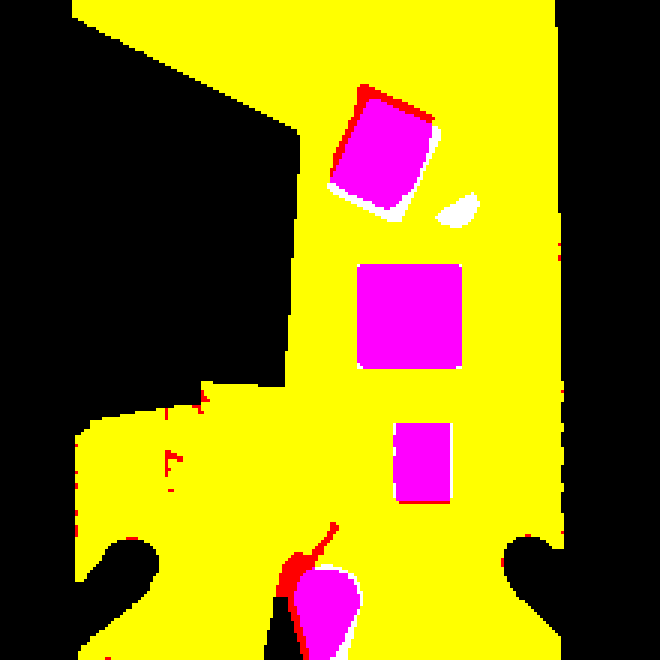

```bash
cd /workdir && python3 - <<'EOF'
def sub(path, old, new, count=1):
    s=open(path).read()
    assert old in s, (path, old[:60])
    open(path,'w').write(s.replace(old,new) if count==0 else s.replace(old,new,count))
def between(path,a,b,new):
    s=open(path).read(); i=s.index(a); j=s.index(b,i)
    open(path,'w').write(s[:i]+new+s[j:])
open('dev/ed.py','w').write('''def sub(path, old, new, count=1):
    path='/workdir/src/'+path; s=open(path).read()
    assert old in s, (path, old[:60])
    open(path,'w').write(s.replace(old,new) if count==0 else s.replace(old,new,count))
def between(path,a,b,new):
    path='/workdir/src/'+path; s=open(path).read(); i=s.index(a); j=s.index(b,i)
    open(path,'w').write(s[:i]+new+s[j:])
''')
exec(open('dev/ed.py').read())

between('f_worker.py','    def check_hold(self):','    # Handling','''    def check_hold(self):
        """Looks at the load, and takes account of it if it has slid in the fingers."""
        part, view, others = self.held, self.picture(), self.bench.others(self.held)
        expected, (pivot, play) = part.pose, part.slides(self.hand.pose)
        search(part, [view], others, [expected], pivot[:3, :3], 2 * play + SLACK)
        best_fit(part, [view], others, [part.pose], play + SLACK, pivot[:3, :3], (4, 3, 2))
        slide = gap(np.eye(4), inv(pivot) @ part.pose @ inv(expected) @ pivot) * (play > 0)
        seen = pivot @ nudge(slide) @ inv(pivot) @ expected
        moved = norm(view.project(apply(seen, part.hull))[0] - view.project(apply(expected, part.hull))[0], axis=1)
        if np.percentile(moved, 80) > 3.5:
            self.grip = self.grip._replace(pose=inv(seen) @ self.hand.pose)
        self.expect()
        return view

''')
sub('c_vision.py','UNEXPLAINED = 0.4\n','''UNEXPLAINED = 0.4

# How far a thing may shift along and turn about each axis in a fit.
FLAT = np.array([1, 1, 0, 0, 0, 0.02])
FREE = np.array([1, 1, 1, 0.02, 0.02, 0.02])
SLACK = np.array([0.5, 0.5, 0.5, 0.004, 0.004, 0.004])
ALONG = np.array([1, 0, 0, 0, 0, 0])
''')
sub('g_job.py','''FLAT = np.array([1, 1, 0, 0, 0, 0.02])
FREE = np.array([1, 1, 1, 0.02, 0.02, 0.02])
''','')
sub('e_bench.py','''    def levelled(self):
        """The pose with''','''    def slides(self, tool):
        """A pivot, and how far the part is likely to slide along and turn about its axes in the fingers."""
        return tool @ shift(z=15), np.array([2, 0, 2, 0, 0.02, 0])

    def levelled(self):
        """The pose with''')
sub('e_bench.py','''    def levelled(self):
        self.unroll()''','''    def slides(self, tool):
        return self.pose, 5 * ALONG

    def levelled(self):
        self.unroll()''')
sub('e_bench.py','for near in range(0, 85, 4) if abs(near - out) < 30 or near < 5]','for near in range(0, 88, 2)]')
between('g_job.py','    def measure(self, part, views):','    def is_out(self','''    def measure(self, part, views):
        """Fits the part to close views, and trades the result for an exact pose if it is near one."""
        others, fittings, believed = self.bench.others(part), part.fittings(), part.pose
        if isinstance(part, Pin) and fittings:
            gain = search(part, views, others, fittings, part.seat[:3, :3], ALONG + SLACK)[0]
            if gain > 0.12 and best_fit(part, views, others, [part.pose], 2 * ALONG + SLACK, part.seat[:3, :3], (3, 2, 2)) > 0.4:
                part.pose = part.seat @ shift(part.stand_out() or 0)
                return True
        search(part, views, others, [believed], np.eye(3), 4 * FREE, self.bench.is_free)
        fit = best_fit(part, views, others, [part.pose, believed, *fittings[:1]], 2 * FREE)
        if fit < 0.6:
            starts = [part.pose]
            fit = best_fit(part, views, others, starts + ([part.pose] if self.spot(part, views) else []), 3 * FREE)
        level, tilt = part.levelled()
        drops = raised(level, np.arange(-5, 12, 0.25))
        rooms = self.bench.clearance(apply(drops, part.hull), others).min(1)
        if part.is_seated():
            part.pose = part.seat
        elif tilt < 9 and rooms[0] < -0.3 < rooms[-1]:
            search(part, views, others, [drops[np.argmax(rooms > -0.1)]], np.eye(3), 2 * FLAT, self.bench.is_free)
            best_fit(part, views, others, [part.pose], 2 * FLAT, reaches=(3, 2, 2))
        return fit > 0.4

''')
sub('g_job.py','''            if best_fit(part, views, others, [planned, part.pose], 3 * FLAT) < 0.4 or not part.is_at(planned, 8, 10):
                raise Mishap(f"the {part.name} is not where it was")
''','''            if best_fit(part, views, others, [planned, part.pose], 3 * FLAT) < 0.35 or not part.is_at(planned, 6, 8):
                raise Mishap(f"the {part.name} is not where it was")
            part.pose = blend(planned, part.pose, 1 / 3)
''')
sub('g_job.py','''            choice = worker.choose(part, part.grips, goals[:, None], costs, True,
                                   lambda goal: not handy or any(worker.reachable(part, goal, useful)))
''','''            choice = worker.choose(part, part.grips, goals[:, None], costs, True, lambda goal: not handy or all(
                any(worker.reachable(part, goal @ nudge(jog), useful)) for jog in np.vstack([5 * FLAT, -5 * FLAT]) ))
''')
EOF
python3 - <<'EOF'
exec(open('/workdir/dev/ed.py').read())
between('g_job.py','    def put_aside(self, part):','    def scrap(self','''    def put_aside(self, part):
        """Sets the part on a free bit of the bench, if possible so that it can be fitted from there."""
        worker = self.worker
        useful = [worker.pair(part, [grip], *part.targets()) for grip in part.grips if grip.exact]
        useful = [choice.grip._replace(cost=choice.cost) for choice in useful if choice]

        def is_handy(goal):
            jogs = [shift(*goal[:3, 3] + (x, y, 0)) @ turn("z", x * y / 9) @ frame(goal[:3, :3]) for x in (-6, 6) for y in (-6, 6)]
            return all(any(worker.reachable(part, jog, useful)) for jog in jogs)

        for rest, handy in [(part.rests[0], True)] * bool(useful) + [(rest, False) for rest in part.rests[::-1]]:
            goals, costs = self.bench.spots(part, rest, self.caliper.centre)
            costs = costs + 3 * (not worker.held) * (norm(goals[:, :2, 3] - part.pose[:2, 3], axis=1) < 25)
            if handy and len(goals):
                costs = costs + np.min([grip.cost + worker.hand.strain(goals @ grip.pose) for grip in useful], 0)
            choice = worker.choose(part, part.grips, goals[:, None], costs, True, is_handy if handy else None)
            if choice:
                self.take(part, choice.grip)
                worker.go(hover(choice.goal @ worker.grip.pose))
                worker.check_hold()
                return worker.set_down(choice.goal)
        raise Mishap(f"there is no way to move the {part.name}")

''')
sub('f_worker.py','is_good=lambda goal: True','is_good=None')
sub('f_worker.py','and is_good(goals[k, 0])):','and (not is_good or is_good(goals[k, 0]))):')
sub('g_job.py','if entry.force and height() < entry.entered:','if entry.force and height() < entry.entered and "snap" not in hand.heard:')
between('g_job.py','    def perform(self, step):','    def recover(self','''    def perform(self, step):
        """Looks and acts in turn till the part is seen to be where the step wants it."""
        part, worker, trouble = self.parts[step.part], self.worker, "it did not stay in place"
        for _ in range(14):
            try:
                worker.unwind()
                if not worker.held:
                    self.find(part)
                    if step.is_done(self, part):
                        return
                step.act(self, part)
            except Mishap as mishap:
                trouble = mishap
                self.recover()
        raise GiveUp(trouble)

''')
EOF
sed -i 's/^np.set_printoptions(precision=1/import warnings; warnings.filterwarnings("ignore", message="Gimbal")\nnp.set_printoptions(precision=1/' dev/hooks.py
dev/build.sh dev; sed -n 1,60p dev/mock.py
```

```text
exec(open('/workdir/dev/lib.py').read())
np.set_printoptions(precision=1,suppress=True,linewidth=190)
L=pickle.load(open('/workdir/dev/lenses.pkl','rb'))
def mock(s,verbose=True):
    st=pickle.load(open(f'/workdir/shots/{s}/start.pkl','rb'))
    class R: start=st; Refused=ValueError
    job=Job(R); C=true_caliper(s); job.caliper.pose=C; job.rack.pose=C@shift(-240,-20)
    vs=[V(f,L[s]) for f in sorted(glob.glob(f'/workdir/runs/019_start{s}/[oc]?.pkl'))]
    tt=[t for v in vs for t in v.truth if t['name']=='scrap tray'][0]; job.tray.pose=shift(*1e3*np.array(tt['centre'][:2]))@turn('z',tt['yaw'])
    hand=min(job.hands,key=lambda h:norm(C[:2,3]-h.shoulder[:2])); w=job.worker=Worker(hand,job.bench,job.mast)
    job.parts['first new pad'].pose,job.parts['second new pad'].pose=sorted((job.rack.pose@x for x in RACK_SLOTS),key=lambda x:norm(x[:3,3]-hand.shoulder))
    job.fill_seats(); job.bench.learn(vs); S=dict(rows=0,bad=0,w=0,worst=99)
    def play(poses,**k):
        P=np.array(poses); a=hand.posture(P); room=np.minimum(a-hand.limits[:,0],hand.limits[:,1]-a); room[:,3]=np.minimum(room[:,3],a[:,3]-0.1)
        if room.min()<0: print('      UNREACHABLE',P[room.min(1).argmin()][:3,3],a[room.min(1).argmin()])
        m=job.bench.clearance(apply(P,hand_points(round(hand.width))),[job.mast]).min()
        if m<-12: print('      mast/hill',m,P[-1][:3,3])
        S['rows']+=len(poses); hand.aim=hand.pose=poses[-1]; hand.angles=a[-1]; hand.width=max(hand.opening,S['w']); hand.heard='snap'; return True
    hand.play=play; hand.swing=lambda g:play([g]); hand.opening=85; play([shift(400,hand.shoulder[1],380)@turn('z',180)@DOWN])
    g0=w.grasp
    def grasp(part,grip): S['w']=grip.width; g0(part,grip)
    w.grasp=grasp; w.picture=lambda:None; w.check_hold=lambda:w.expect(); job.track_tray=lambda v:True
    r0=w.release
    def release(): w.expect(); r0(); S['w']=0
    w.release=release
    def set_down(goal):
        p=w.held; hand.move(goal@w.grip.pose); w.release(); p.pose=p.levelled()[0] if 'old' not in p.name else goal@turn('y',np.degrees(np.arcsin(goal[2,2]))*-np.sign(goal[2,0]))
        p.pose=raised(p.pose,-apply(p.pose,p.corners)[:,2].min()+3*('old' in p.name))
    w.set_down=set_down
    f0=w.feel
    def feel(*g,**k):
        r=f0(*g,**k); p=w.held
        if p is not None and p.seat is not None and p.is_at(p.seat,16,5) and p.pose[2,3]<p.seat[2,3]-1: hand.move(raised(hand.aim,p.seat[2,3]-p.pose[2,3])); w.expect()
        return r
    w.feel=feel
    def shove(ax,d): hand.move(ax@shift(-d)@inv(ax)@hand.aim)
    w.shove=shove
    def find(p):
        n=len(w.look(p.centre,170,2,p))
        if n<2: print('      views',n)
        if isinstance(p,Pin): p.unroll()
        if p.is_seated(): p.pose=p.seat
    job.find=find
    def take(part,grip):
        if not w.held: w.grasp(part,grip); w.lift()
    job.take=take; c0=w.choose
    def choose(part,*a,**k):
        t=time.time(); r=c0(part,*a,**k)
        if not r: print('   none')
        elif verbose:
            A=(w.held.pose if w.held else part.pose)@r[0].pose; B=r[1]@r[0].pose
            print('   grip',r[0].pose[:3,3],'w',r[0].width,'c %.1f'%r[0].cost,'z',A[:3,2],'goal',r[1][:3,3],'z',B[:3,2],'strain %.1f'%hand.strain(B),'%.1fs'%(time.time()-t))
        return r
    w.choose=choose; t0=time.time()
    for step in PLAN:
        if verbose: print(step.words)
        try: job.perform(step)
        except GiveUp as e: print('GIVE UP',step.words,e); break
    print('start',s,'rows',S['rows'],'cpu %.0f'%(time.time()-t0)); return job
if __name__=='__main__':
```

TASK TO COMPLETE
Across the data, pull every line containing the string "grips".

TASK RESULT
sub('g_job.py','''            choice = worker.choose(part, part.grips, goals[:, None], costs, True,
''','''            choice = worker.choose(part, part.grips, goals[:, None], costs, True, lambda goal: not handy or all(
        useful = [worker.pair(part, [grip], *part.targets()) for grip in part.grips if grip.exact]
            choice = worker.choose(part, part.grips, goals[:, None], costs, True, is_handy if handy else None)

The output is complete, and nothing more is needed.